Dr Pauley also finds its ergonomic benefits helpful because X-Guide allows you to look at the screen as you go.
“You’re not bending over, you’re looking at the monitor and you’re keeping your eyes focused on the bulls-eye,” Dr Pauley says. “That’s to make sure you’re placing the implant exactly where you planned it, and then it’s giving it back to you in real time.”
X-Guide also allows for a certain flexibility in the process, as opposed to traditional surgical guides that may take longer to print or manufacture.
“If, when you start a surgery you look at your site and say, ‘Hey, I wish my plan was a millimeter more buccal or millimeter more mesial closer to the tooth,’ you can just jump right back into the planning stage on the software,” Dr Pauley says. “That’s not a possibility if you’re using a printed surgical guide.”

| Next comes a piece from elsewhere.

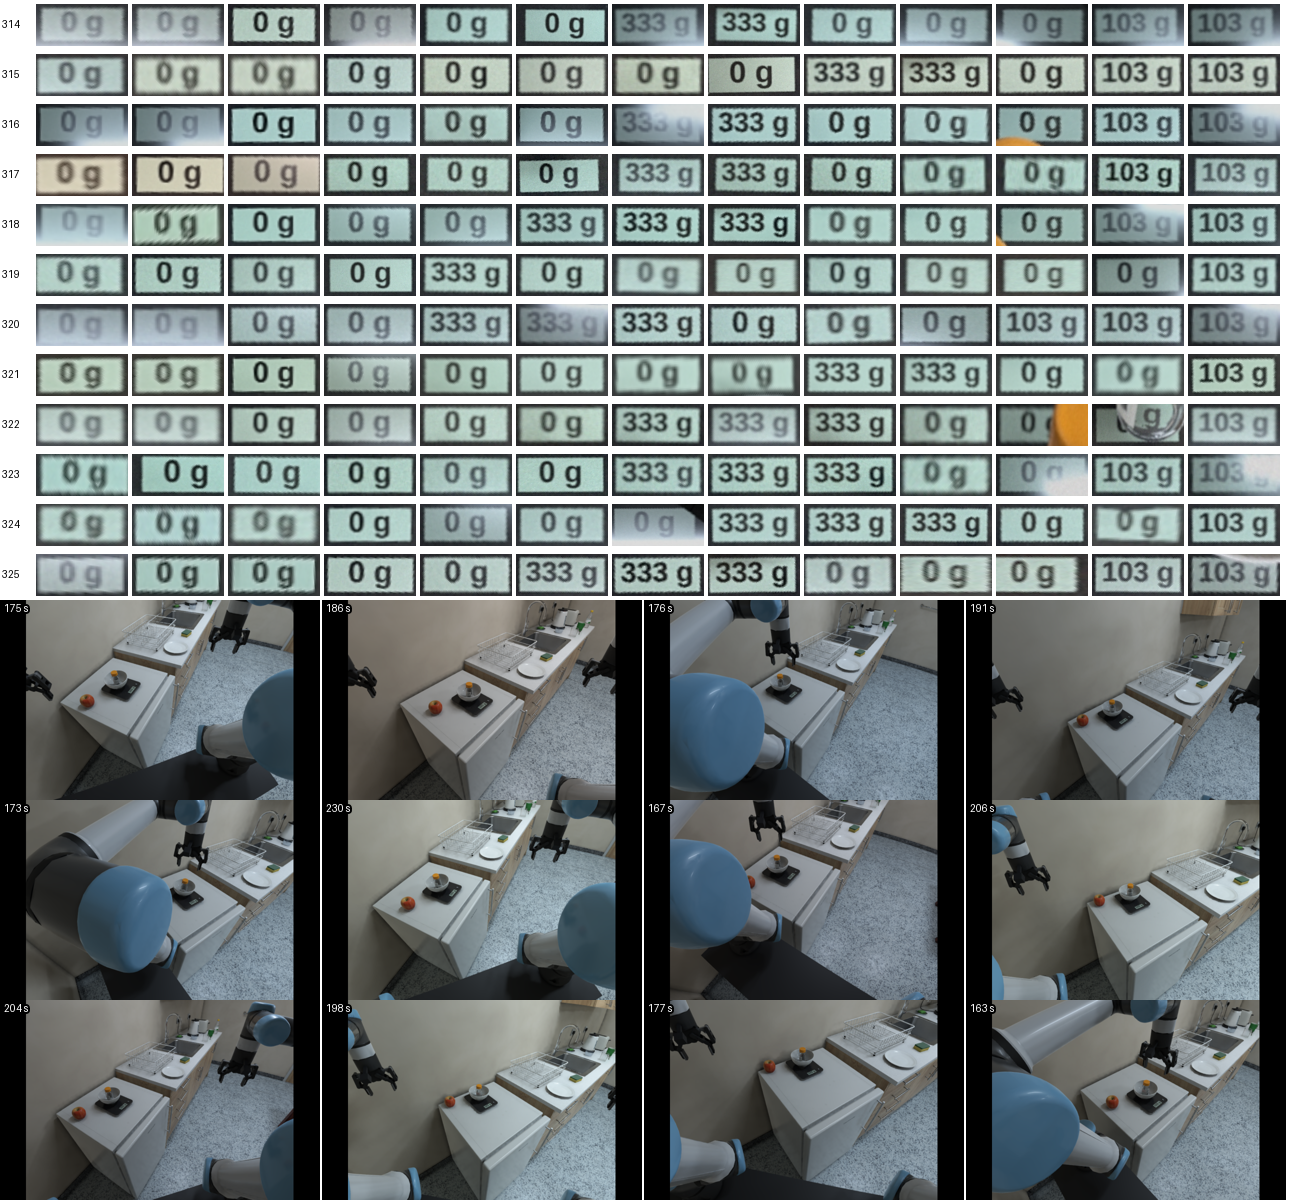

Finally, Dr Pauley finds a lot of utility in X-Guide’s ability to predict areas where peri-implantitis may occur so it can be avoided through treatment planning.
“All of this comingles and works together,” Dr Pauley says. “I love it, I use it every time. There’s just a competence that I know I’m going to place it where I planned.”
X-Guide is a registered trademark of X-Nav Technologies.